Now, she’s teamed up with virtuoso fiddle player Matt Combs to release those tunes into the ‘fiddle-verse’ via a book and a record featuring some of the most talented acoustic musicians in the world bringing the tunes to life. “The John Hartford Fiddle Tune Project, Volume 1” had a soft release in March, but now the first official single “Tennessee Politics” has been released.
“Dad was a collector, he called himself a ‘frustrated librarian,’” Katie Hartford said. “In the process of going through all his archives, I kept finding these spiral-bound notebooks. A lot of them were music notebooks that were full of handwritten music. I started setting them aside and I ended up with a pile of 68 of these notebooks. Matt Combs started going through the notebooks one by one and he evaluated all of these tunes. He wrote down everything that he thought was a real representation of Dad and his style. We widdled it down to 176 fiddle tunes, only 13 of which Dad had ever recorded or published.”
Those 176 tunes ended up becoming the book “John Hartford’s Mammoth Collection of Fiddle Tunes,” which shows readers John Hartford’s original versions of these tunes written in pencil as they appear on the pages of his notebooks. The book also features unique and insightful stories and photos from throughout John Hartford’s colorful career. But, as Katie Hartford pointed out, “tunes are supposed to be played, not just seen on the written page.” This spurred her and Matt Combs to put together the aforementioned “John Hartford Fiddle Tune Project, Volume 1,” which features musicians such as Combs, Sierra Hull, Noam Pikelny, Chris Eldridge, Chris Sharp, Dennis Crouch, Mike Compton, Ronnie McCoury, Kate Lee O’Connor, Forrest O’Connor, Alison Brown, Shad Cobb, Mark Howard, Paul Kowert and more.
“John is such a hero to all of us,” Eldridge told American Songwriter. “He didn’t record a lot of these songs. There’s this whole treasure trove of things from his brain that we all got to look into and hopefully we were able to bring it to life so other people can hear it.”
Eldridge — who is best known as the guitarist in one of the finest instrumental groups on the planet, the Punch Brothers — has been a longtime fan of John Hartford and described the importance of his legacy in the American music ethos.

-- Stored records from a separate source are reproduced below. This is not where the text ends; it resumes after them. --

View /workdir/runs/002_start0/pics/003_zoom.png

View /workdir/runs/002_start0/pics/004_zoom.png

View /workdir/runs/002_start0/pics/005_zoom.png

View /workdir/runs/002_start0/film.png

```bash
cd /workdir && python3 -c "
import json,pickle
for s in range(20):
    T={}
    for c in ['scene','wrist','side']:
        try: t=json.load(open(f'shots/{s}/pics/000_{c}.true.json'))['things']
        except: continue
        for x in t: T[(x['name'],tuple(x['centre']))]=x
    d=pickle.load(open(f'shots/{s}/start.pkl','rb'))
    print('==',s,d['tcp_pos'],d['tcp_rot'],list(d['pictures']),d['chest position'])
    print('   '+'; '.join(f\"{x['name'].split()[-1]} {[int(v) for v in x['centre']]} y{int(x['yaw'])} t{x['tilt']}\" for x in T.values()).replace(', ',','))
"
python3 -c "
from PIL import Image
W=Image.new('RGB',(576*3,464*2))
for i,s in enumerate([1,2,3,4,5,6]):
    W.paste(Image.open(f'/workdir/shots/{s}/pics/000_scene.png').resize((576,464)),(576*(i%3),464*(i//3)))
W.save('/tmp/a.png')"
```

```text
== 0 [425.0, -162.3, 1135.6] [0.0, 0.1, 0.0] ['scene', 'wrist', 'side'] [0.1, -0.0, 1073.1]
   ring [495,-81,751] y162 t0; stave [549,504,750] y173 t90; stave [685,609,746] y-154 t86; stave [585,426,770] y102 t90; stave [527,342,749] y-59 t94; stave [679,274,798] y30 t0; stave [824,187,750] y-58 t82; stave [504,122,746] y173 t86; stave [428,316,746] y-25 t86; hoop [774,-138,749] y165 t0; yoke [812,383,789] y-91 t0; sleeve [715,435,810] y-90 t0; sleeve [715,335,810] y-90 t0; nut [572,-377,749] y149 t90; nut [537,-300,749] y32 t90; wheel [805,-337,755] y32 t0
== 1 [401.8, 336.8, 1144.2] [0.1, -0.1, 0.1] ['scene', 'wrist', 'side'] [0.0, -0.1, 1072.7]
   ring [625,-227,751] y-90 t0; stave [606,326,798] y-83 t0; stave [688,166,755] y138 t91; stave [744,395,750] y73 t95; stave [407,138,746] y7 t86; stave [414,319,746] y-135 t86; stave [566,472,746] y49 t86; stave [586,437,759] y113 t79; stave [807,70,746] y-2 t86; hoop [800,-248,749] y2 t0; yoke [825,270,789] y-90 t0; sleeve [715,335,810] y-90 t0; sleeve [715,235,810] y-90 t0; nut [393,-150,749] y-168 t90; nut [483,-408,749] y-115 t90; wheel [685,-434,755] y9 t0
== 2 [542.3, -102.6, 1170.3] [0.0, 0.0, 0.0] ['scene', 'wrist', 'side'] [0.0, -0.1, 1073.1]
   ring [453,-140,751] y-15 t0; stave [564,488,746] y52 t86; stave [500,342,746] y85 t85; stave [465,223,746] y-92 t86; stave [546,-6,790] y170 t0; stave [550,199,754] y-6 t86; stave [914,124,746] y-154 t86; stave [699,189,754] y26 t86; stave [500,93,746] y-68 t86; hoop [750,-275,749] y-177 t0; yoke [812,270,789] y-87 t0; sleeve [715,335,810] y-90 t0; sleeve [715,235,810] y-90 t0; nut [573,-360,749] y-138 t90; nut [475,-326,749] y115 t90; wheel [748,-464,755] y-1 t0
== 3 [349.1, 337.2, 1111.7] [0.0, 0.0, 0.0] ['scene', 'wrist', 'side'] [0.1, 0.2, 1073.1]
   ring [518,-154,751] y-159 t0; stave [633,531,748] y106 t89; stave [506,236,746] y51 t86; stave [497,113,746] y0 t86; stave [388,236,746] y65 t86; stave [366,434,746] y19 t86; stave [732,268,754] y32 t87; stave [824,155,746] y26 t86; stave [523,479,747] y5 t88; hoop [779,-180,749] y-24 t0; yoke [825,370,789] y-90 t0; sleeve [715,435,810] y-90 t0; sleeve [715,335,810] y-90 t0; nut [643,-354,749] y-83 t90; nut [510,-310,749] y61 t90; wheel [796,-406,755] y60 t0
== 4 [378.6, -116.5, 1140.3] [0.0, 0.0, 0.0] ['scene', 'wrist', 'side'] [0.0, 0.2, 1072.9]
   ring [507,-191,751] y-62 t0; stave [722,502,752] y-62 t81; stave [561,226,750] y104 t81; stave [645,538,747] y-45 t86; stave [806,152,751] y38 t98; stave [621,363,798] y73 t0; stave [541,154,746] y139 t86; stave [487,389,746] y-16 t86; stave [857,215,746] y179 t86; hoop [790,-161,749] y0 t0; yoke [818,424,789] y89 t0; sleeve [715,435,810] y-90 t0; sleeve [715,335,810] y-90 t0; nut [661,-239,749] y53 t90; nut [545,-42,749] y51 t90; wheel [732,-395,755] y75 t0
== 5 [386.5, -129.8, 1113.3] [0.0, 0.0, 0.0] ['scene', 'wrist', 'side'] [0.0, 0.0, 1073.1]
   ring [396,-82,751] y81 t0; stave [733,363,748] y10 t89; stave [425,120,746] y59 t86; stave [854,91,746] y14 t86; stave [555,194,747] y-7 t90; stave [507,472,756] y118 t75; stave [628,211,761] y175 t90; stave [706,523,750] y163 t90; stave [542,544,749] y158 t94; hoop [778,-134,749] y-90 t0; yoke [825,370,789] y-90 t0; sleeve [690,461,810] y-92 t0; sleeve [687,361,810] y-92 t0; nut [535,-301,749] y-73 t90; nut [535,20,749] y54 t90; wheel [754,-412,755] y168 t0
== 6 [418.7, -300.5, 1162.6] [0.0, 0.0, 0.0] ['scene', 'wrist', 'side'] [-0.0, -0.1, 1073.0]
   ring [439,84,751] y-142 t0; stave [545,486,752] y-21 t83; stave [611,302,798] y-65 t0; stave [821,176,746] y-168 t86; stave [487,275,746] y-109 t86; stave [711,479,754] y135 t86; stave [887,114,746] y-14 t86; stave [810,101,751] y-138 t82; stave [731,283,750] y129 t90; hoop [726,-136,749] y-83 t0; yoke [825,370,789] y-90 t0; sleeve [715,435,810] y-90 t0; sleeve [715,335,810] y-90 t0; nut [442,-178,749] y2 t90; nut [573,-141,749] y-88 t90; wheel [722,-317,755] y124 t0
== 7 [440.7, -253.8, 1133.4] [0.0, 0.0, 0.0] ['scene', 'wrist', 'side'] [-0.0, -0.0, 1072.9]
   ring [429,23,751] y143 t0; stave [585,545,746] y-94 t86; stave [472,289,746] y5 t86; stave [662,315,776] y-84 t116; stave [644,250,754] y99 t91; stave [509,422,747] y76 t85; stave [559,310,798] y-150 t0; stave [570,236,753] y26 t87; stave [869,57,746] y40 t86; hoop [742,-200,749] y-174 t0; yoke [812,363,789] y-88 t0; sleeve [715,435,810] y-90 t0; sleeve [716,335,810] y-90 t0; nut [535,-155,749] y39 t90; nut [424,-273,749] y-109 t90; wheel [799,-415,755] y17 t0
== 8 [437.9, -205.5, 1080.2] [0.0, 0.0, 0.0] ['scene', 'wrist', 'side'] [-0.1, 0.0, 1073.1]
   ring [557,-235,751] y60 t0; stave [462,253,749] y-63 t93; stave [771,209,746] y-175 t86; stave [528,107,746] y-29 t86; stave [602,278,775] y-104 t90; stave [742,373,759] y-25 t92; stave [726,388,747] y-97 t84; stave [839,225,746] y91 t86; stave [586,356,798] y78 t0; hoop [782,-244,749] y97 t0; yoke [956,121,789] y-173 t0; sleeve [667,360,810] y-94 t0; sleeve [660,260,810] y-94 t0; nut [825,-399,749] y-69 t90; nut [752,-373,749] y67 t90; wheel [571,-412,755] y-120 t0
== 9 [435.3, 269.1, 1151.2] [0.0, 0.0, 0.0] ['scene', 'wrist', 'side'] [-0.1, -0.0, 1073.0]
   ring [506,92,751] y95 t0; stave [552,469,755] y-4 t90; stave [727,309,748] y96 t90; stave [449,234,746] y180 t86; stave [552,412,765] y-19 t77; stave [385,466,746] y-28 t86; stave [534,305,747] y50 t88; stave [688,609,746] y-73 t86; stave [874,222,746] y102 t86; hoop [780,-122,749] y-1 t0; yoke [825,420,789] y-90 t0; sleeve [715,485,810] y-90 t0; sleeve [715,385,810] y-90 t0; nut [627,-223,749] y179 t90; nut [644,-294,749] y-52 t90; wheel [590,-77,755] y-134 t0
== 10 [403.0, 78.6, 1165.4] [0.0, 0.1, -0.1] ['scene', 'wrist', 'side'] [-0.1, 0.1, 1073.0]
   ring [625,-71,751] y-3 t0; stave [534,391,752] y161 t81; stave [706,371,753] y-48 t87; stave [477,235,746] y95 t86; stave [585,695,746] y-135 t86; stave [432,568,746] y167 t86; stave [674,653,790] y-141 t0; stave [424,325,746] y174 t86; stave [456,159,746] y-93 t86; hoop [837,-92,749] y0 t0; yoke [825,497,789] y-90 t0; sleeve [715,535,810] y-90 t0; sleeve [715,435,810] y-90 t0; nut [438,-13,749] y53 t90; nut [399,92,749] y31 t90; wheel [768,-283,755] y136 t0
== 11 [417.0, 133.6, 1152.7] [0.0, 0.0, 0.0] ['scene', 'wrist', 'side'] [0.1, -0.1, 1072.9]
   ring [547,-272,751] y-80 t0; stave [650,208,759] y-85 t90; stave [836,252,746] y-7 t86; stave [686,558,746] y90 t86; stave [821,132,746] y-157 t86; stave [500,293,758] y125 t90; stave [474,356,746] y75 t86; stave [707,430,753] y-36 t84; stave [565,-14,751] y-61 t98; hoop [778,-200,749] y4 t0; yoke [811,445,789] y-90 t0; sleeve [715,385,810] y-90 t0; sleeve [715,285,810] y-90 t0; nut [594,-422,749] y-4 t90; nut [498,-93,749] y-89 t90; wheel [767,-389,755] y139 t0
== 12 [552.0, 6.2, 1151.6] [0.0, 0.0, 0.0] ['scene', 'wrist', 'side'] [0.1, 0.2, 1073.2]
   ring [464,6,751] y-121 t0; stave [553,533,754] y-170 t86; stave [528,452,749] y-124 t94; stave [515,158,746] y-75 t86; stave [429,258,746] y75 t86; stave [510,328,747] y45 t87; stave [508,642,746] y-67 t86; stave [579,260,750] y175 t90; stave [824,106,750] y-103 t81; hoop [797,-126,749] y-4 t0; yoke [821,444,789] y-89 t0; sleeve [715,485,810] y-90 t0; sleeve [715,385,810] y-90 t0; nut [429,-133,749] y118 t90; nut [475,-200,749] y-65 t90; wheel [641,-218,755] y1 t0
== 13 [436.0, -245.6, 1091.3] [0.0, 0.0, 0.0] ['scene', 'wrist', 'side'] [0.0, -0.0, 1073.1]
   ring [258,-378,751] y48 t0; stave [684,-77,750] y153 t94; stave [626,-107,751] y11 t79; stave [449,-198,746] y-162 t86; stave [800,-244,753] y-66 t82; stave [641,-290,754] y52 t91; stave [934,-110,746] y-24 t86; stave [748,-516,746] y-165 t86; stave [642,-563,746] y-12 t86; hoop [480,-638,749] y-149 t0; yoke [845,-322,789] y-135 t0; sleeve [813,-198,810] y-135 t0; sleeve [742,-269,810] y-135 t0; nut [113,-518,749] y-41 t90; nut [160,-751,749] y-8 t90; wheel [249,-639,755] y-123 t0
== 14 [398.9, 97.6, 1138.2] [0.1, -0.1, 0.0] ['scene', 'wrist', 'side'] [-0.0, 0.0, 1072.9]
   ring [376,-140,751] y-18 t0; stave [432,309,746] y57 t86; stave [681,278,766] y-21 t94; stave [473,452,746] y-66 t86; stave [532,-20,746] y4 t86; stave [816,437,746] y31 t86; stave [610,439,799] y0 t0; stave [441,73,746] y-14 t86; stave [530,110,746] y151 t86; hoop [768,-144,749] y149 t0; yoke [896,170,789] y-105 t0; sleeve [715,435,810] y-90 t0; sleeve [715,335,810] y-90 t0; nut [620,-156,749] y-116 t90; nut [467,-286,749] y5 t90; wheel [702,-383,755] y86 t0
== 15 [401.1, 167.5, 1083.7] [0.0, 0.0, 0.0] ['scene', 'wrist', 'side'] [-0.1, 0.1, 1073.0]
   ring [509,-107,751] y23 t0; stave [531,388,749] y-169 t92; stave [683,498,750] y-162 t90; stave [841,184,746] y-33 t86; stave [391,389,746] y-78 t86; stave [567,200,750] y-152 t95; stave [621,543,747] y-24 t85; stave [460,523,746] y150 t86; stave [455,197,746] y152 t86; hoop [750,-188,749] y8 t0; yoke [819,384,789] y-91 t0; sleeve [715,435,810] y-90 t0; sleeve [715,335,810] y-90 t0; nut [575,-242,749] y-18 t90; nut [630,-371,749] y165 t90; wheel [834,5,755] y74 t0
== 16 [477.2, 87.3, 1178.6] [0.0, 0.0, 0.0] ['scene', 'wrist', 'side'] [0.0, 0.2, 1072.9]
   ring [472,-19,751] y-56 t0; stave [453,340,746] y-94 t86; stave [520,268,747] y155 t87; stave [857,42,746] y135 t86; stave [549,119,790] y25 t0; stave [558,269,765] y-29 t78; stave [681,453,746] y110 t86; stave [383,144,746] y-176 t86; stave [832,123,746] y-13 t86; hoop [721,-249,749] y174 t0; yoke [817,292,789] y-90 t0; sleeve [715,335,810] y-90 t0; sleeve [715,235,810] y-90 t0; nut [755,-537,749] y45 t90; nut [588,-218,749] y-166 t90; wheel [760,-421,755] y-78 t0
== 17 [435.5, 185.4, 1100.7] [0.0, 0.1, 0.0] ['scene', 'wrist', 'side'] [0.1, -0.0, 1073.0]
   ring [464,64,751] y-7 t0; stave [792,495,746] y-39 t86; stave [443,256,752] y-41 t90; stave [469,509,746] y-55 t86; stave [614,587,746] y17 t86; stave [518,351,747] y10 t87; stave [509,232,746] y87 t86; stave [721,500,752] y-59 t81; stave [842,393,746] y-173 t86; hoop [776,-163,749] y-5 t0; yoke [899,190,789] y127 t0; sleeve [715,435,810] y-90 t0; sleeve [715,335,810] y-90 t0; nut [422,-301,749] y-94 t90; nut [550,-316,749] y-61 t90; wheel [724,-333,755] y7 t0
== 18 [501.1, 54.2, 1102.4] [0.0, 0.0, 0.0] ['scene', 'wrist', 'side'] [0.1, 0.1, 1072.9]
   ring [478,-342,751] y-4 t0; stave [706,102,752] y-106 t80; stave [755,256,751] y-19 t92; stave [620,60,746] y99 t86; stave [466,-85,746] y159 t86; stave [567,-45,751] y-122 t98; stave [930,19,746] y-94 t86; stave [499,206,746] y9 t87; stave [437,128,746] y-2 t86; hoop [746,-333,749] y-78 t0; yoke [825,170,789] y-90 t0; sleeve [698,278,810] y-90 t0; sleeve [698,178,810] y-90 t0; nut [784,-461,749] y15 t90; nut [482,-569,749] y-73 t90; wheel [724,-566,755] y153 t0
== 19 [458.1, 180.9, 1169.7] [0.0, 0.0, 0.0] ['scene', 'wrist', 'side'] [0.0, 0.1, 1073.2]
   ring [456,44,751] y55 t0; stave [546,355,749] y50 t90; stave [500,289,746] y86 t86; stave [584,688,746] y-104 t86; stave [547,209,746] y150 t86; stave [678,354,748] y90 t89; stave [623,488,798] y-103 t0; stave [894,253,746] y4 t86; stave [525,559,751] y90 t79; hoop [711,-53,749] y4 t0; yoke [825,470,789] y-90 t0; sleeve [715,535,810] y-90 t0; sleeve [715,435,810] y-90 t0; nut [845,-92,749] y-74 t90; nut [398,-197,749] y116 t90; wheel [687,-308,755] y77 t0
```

“By the time I was in college I had ‘Aereo-Plain,’ which was a classic record that revolutionized bluegrass and what would become newgrass,” Eldridge said. “It was this super forward-looking album. I remember playing songs from it with my buddies in college. As I got older, I started to really realize how brilliant Hartford was in terms of the bigger picture. Being a great instrumentalist or being a great songwriter… it’s one thing to do one of those well but did both of them well. He was also a great showman. He was a scholar of the Mississippi river and riverboat life. There were all these things that he really loved and he gave his all to all of them. From whatever angle you look at him from, everything was passionate and brilliant. That became inspiring to me as I got older and realized ‘okay, I’m not going to be the greatest guitar player who’s ever lived.’ When you’re a young person you have these crazy ideas, but as you get older you see the bigger picture of these things. For me, once I started seeing that bigger picture he became larger than life, like a superhero.”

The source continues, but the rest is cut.